Walsh says Grove liked rolling up his sleeves and diving into some pretty big jobs, like replacing the ’53’s head gasket. But Grove also just liked hanging out in his garage with friends. “A lot of the time we would just talk cars,” says Walsh.
Grove was a night owl. He ate dinner late, often closing down one of his favorite North Beach restaurants, like Vanessi’s. But then it was back to his home studio, where he would routinely work until dawn. “When he was working, he was working,” says Alexander of Grove’s intense focus. He sketched and painted alone, the late-night hours preventing him from being interrupted. Before picking up pen or paintbrush, however, Grove used his camera. He went to elaborate lengths to stage his proposed illustrations, using his friends as models and creating meticulously crafted props, then photographing them.
Of Grove’s technique, the San Francisco Chronicle wrote, “His absolute and unwavering attention to detail, authenticity and accuracy—combined with his unique fluid painting style—led to a client list that expanded to include not only every major publisher, but also advertising clients….”
In 2007, Grove was admitted into the Society of Illustrators Hall of Fame and recognized for a career overflowing with achievement. He created movie posters for Francis Ford Coppola’s “The Outsider” and an adaptation of Ray Bradbury’s Something Wicked This Way Comes; and paperback book covers for John LeCarre’s Little Drummer Girl and Call for the Dead, as well as reprint paperback covers of Philip Roth’s Portnoy’s Complaint and Jack Kerouac’s The Subterraneans. From 1975 to 1990, Grove produced catalog artwork for Pendleton Woolen Mills. Other commercial clients including the National Football League, the Indianapolis Motor Speedway (Grove created the program cover and poster for the ’83 and ’95 Indy 500s), Mercedes-Benz and Campbell-Ewald, for whom he created the cover of the 1988 Corvette brochure.
Eventually, Grove’s cigarette habit caught up to him in the form of emphysema. As his condition deteriorated and he lost strength, driving the ’64, with its unassisted steering and brakes, as well as its heavy clutch, became too much of a chore. Instead of buying a Honda Accord, Grove bought a ’69 Corvette. In addition to being easier to drive, thanks to its automatic transmission and power steering and brakes, the C3 was stylish enough to pass muster with Grove. As Alexander says, “David could not be seen in an uncool car.” The ’69 served as Grove’s go-to machine during the last few years of his life, including trips across the Golden Gate bridge to visit friends in the North Bay.
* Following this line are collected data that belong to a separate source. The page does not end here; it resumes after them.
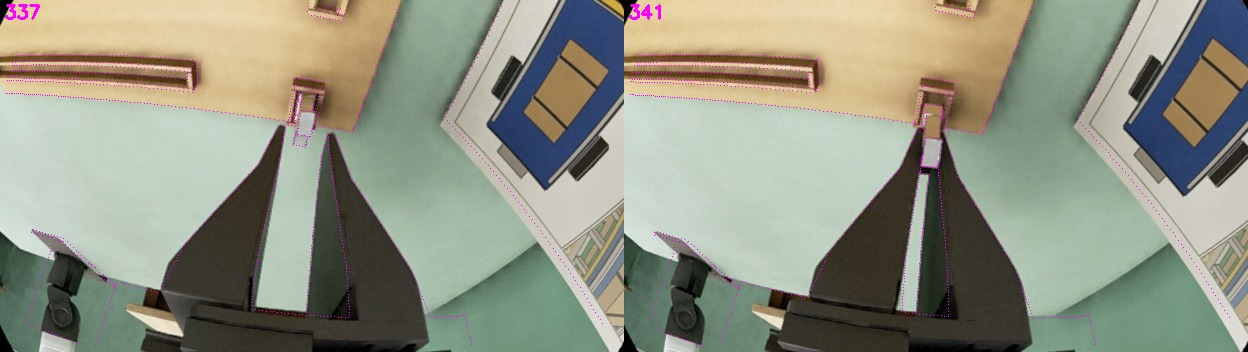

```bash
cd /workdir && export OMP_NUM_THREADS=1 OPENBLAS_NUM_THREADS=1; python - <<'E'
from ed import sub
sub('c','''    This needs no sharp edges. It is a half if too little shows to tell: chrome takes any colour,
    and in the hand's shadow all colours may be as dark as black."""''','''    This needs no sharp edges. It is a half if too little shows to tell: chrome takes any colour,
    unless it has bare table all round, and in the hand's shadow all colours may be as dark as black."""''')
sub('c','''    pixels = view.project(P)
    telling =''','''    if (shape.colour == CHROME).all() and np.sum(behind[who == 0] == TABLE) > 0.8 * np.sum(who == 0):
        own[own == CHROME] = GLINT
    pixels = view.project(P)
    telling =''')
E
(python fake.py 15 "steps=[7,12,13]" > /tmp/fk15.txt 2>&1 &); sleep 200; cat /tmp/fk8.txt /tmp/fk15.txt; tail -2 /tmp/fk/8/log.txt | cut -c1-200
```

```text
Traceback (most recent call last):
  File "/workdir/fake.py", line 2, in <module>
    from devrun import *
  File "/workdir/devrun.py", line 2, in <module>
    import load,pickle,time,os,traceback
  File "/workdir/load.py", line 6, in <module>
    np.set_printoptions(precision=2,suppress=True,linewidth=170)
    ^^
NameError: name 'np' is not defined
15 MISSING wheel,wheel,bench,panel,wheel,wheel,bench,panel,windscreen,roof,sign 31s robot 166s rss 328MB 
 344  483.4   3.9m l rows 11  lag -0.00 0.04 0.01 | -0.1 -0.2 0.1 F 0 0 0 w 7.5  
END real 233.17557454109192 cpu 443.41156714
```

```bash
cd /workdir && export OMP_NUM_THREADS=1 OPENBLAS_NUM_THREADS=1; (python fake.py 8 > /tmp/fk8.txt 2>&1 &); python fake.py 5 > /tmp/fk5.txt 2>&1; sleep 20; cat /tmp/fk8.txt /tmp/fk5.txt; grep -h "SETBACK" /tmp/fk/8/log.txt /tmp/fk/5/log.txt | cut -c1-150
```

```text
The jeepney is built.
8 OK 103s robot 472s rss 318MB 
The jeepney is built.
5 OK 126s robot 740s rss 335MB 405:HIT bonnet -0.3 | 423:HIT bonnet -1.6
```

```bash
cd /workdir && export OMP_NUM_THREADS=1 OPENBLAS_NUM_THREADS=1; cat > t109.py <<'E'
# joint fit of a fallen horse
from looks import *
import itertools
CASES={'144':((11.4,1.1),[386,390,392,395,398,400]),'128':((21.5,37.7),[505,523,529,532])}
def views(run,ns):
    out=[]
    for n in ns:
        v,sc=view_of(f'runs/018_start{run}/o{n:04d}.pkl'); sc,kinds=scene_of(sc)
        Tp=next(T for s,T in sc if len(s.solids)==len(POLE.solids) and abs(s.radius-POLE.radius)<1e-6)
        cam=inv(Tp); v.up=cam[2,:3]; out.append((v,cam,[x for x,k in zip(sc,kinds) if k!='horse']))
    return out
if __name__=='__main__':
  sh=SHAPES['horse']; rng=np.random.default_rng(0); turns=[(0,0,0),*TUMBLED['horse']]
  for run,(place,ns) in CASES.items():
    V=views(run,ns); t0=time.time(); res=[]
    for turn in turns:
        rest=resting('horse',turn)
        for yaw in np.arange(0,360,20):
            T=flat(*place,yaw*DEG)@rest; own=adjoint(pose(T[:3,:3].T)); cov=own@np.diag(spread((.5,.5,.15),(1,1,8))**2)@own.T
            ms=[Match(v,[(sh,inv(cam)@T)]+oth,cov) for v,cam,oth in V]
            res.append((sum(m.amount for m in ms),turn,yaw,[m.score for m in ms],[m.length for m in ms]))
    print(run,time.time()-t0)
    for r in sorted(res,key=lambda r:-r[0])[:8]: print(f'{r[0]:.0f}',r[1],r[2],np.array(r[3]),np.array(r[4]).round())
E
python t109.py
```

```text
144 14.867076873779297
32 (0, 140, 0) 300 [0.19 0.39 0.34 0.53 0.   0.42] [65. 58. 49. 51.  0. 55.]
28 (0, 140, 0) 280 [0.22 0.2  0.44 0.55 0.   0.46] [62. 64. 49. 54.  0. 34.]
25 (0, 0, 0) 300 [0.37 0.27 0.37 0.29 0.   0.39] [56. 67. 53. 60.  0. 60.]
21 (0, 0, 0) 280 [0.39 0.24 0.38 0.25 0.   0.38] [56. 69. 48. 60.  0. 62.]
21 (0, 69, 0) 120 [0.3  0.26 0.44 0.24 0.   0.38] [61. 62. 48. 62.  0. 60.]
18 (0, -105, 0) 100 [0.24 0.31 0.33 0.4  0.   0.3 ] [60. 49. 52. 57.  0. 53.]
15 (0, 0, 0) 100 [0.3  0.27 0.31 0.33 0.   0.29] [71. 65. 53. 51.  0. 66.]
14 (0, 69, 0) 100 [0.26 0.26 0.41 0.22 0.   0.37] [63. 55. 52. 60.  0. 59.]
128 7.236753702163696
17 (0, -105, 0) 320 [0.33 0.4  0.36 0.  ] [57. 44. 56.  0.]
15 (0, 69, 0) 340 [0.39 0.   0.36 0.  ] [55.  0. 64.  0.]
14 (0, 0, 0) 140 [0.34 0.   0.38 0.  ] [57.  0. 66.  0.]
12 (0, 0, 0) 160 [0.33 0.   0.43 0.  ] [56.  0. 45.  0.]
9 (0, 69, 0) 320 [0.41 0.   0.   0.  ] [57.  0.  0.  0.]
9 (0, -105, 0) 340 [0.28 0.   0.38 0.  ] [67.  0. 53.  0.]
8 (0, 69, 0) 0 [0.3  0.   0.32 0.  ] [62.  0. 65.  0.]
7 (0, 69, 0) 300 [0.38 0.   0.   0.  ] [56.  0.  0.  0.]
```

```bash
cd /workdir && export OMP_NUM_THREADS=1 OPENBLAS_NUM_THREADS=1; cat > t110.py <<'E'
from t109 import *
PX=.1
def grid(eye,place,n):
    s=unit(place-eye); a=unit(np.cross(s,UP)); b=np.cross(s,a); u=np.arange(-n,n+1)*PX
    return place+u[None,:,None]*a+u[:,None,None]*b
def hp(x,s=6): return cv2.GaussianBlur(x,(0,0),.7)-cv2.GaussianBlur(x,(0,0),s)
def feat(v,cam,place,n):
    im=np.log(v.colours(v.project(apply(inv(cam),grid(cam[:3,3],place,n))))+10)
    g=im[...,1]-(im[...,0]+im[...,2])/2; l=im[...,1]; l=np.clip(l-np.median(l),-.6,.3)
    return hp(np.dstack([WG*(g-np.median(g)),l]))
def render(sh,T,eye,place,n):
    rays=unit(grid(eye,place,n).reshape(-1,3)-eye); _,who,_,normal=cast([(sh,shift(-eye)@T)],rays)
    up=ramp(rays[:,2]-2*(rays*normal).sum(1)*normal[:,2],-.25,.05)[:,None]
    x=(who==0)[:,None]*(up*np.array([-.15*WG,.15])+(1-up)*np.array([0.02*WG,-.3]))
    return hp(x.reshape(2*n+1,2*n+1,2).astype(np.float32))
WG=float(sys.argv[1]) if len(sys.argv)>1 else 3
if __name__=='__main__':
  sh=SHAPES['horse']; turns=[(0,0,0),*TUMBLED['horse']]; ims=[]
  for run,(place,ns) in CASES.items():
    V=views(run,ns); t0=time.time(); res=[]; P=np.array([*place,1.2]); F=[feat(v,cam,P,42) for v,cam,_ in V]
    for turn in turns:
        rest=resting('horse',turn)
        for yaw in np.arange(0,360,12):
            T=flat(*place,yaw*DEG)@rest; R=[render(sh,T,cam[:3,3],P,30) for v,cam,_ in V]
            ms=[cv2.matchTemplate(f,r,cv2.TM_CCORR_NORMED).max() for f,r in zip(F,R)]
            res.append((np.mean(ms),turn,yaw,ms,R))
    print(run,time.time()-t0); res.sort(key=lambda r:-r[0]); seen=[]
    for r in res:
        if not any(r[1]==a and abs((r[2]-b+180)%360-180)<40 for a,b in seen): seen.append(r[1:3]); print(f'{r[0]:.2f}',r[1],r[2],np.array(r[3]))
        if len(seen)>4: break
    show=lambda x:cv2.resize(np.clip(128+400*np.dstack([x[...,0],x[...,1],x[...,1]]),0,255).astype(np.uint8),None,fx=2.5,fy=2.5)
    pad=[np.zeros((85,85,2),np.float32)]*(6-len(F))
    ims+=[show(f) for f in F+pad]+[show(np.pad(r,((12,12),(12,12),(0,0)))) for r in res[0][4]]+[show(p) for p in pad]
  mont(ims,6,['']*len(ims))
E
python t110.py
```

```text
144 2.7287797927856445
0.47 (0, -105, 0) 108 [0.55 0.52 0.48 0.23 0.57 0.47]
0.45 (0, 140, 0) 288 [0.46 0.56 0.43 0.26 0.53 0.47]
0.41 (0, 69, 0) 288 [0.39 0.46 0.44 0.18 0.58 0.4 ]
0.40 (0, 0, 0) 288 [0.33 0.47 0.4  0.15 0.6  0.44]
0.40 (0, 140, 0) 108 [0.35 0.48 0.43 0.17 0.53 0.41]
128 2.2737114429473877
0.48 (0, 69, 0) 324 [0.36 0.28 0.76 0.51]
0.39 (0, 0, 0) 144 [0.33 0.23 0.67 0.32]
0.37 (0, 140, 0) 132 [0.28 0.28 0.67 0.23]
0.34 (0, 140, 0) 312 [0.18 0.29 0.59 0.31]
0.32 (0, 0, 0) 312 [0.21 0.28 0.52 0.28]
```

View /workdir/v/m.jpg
Grove strove to keep the ’53 as original as possible, choosing to repair instead of replace whenever possible. He kept the car clean but had no interest in detailing it into a concours sheen. The paint is apparently original. As for the Corvette’s damaged left rear fender, Grove was to blame; he accidently drove the ’69 into the ’53 in the tight confines of his garage a few months before he died. According to Alexander, this unfortunate incident pained Grove greatly.
He might not have been your average Corvette owner, but Grove’s reasons for owning them were far from unusual. “He enjoyed life, and the Corvettes were part of that,” says Alexander. In the end, though, “It was all about the design; he just loved the lines of the cars.” The ’53 was clearly the jewel of Grove’s Corvette collection, but he did not treat it like an art object—something to which its 83,000-mile odometer readout attests. Though he had kept it in storage for many long years, he had apparently never come close to selling it. The roadster had no doubt become an old companion that connected him to his youth—to the kid drawing cars in class, to the college student impressing his dates, to an American in Paris returning home.